City Clerk Kaitlin M. Wright said her office is hosting two information sessions, giving an overview of the upcoming shift away from all at-large councilors and School Committee members to both ward and at-large representatives. Her office will also present deadlines for those interested in running for office.

Sessions take place Monday, April 10, and Wednesday, April 26, both at 5 p.m., in the Theodore A. Pelosi Jr. City Council Chambers, room 202, in City Hall, 4 Summer St. There will be time for questions-and-answers.

Last August, the state legislature and Gov. Charlie Baker approved Haverhill’s home-rule petition that calls for the City Council to expand to 11 members with seven city councilors elected by ward with four others elected at-large. The school Committee will have seven ward members, three citywide representatives and the mayor as tiebreaker. It also reduces School Committee terms from four to two years. Those elected to four-year terms in 2021— Paul A. Magliocchetti, Maura L. Ryan-Ciardiello and Richard J. Rosa—are permitted to complete their terms of office at large.

Haverhill’s preliminary election, if needed, takes place Tuesday, Sept. 12, while the final election is Tuesday, Nov. 7. These are in addition to a special election to consider a Proposition 2 ½ debt exclusion vote to build a replacement Dr. Albert B. Consentino School Tuesday, June. 6.

Haverhill residents voted by a 2-1 margin in favor of ward representation in a non-binding referendum in 2021.

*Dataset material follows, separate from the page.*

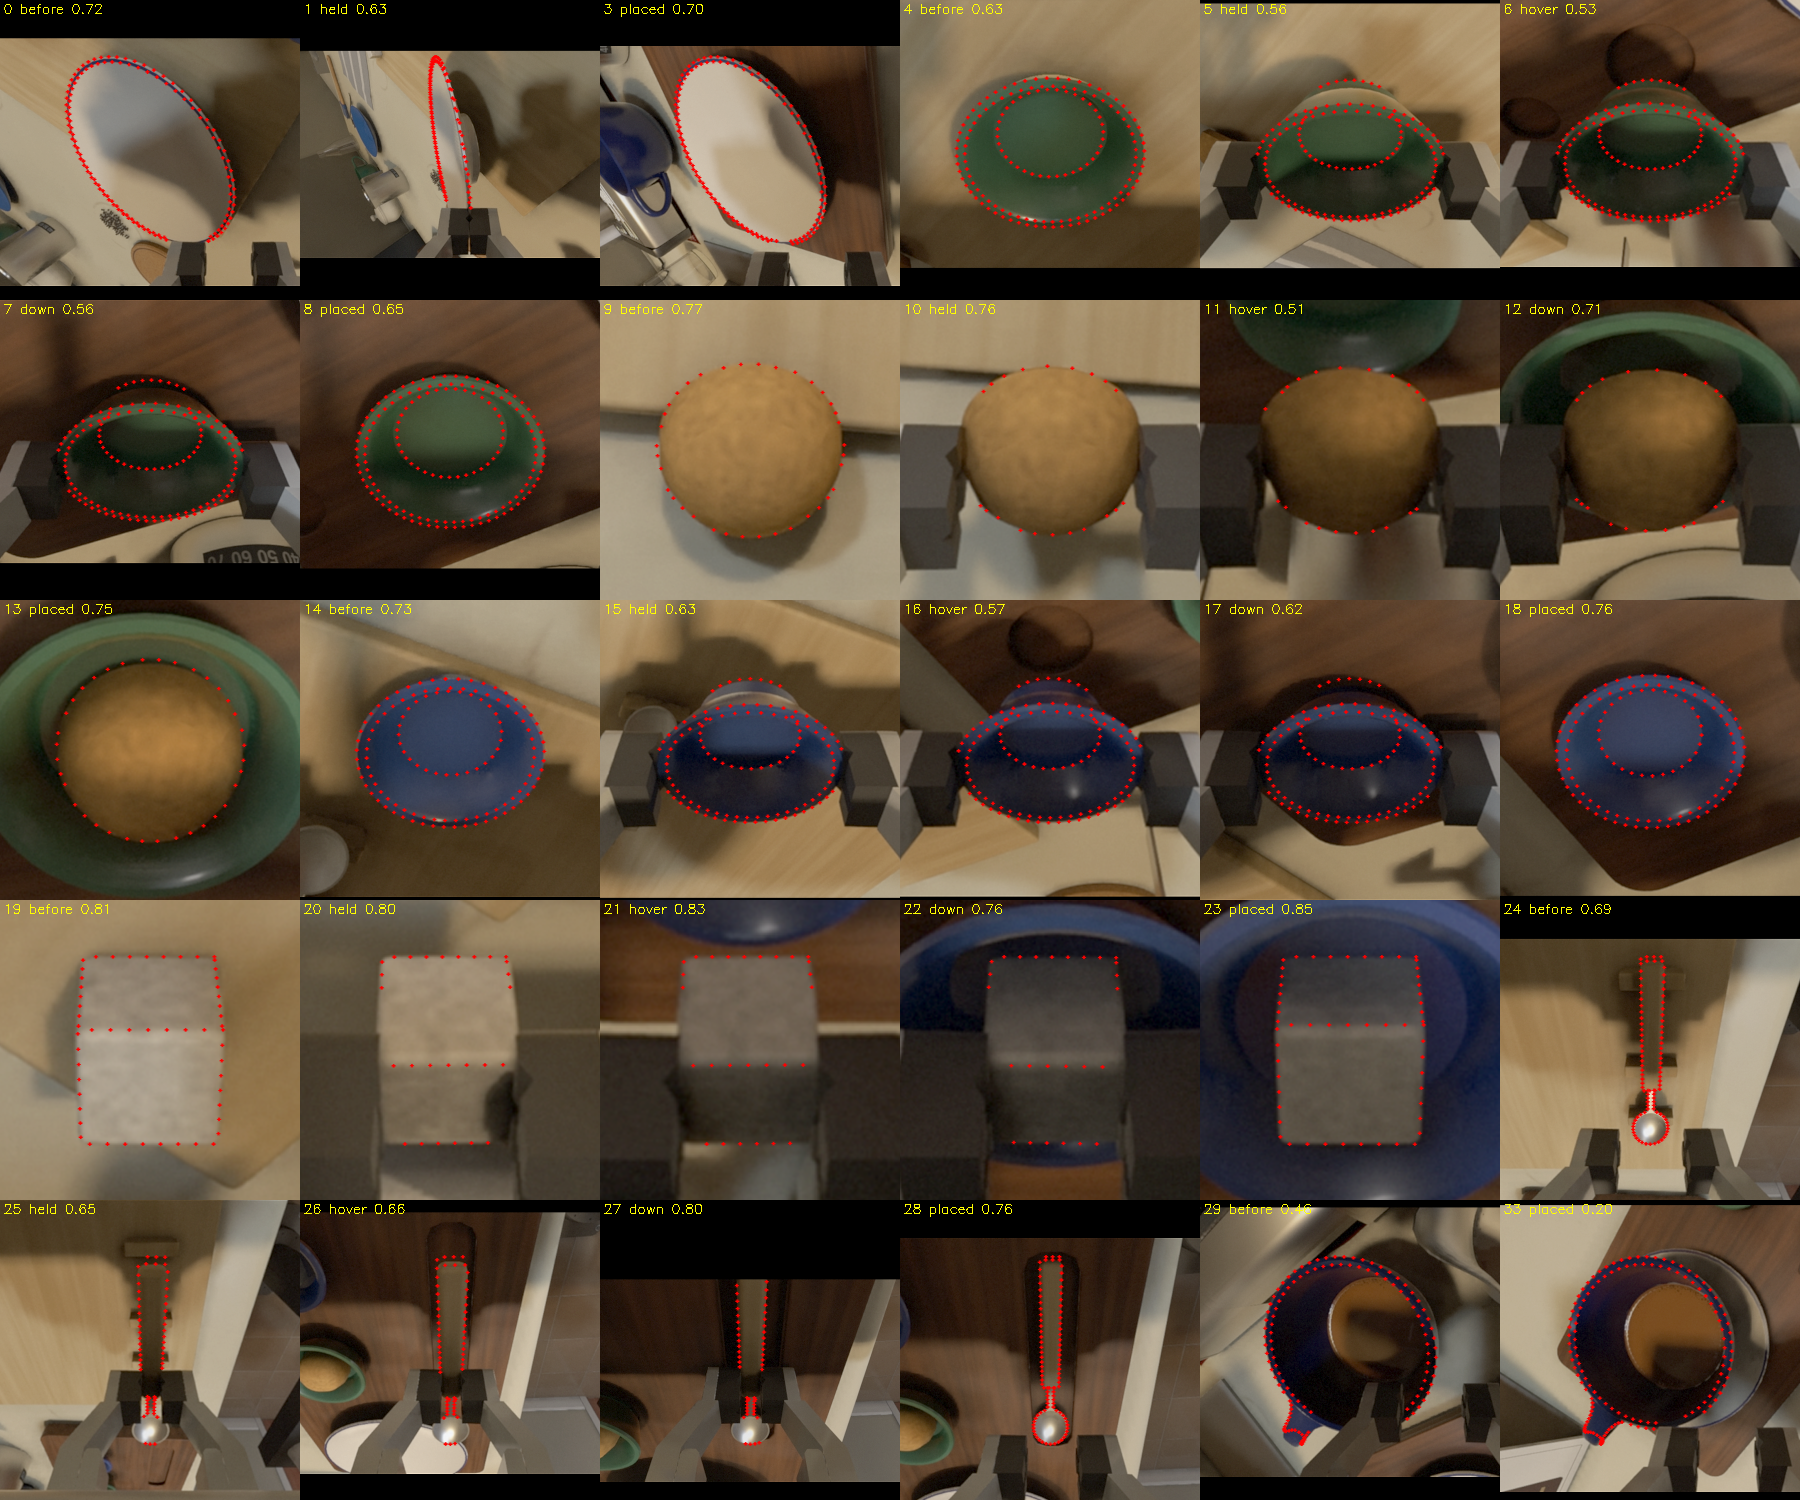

The latest push to change Haverhill’s charter began in January 2020 with a forum by the Latino Coalition and Greater Haverhill Indivisible. Boston-based Lawyers for Civil Rights, representing the Latino Coalition, followed up later with, what it called, a “demand” letter that stopped just short of threatening outright legal action if the city failed to implement ward-based elections.